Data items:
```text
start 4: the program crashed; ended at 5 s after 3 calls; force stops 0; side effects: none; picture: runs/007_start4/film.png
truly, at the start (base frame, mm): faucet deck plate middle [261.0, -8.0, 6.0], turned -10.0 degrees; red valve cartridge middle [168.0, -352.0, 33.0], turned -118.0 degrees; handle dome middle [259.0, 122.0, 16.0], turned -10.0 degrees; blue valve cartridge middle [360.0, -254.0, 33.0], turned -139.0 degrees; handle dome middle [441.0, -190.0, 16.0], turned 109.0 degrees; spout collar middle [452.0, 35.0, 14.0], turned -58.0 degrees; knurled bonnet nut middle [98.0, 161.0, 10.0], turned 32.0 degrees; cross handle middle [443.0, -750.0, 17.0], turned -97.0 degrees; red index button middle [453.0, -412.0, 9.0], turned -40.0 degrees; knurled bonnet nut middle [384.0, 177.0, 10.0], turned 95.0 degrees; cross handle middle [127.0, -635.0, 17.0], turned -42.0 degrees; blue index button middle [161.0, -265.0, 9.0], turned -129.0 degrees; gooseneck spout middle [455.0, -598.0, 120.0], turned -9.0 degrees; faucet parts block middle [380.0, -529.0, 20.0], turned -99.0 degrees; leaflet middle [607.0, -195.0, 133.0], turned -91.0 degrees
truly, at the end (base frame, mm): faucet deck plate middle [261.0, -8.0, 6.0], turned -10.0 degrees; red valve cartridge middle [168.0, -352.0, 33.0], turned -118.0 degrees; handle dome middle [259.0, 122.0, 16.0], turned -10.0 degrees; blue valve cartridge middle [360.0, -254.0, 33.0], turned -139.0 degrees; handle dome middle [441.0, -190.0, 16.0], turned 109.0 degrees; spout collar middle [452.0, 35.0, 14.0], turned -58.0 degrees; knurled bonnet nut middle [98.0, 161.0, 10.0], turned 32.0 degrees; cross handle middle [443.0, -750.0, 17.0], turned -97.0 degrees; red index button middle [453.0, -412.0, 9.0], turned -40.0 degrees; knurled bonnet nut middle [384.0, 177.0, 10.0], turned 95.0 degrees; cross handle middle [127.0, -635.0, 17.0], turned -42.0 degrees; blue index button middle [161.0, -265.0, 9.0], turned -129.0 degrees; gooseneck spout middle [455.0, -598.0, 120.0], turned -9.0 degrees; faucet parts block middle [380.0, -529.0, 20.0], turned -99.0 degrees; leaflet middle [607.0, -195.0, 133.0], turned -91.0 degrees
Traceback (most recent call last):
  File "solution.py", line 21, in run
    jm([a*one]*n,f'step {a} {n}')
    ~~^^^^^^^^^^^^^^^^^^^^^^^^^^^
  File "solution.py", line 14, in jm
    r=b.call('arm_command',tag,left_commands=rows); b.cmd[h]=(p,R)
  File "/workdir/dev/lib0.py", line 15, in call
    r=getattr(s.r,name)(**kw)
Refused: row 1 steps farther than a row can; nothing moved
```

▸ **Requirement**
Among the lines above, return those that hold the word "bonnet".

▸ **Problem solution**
truly, at the start (base frame, mm): faucet deck plate middle [261.0, -8.0, 6.0], turned -10.0 degrees; red valve cartridge middle [168.0, -352.0, 33.0], turned -118.0 degrees; handle dome middle [259.0, 122.0, 16.0], turned -10.0 degrees; blue valve cartridge middle [360.0, -254.0, 33.0], turned -139.0 degrees; handle dome middle [441.0, -190.0, 16.0], turned 109.0 degrees; spout collar middle [452.0, 35.0, 14.0], turned -58.0 degrees; knurled bonnet nut middle [98.0, 161.0, 10.0], turned 32.0 degrees; cross handle middle [443.0, -750.0, 17.0], turned -97.0 degrees; red index button middle [453.0, -412.0, 9.0], turned -40.0 degrees; knurled bonnet nut middle [384.0, 177.0, 10.0], turned 95.0 degrees; cross handle middle [127.0, -635.0, 17.0], turned -42.0 degrees; blue index button middle [161.0, -265.0, 9.0], turned -129.0 degrees; gooseneck spout middle [455.0, -598.0, 120.0], turned -9.0 degrees; faucet parts block middle [380.0, -529.0, 20.0], turned -99.0 degrees; leaflet middle [607.0, -195.0, 133.0], turned -91.0 degrees
truly, at the end (base frame, mm): faucet deck plate middle [261.0, -8.0, 6.0], turned -10.0 degrees; red valve cartridge middle [168.0, -352.0, 33.0], turned -118.0 degrees; handle dome middle [259.0, 122.0, 16.0], turned -10.0 degrees; blue valve cartridge middle [360.0, -254.0, 33.0], turned -139.0 degrees; handle dome middle [441.0, -190.0, 16.0], turned 109.0 degrees; spout collar middle [452.0, 35.0, 14.0], turned -58.0 degrees; knurled bonnet nut middle [98.0, 161.0, 10.0], turned 32.0 degrees; cross handle middle [443.0, -750.0, 17.0], turned -97.0 degrees; red index button middle [453.0, -412.0, 9.0], turned -40.0 degrees; knurled bonnet nut middle [384.0, 177.0, 10.0], turned 95.0 degrees; cross handle middle [127.0, -635.0, 17.0], turned -42.0 degrees; blue index button middle [161.0, -265.0, 9.0], turned -129.0 degrees; gooseneck spout middle [455.0, -598.0, 120.0], turned -9.0 degrees; faucet parts block middle [380.0, -529.0, 20.0], turned -99.0 degrees; leaflet middle [607.0, -195.0, 133.0], turned -91.0 degrees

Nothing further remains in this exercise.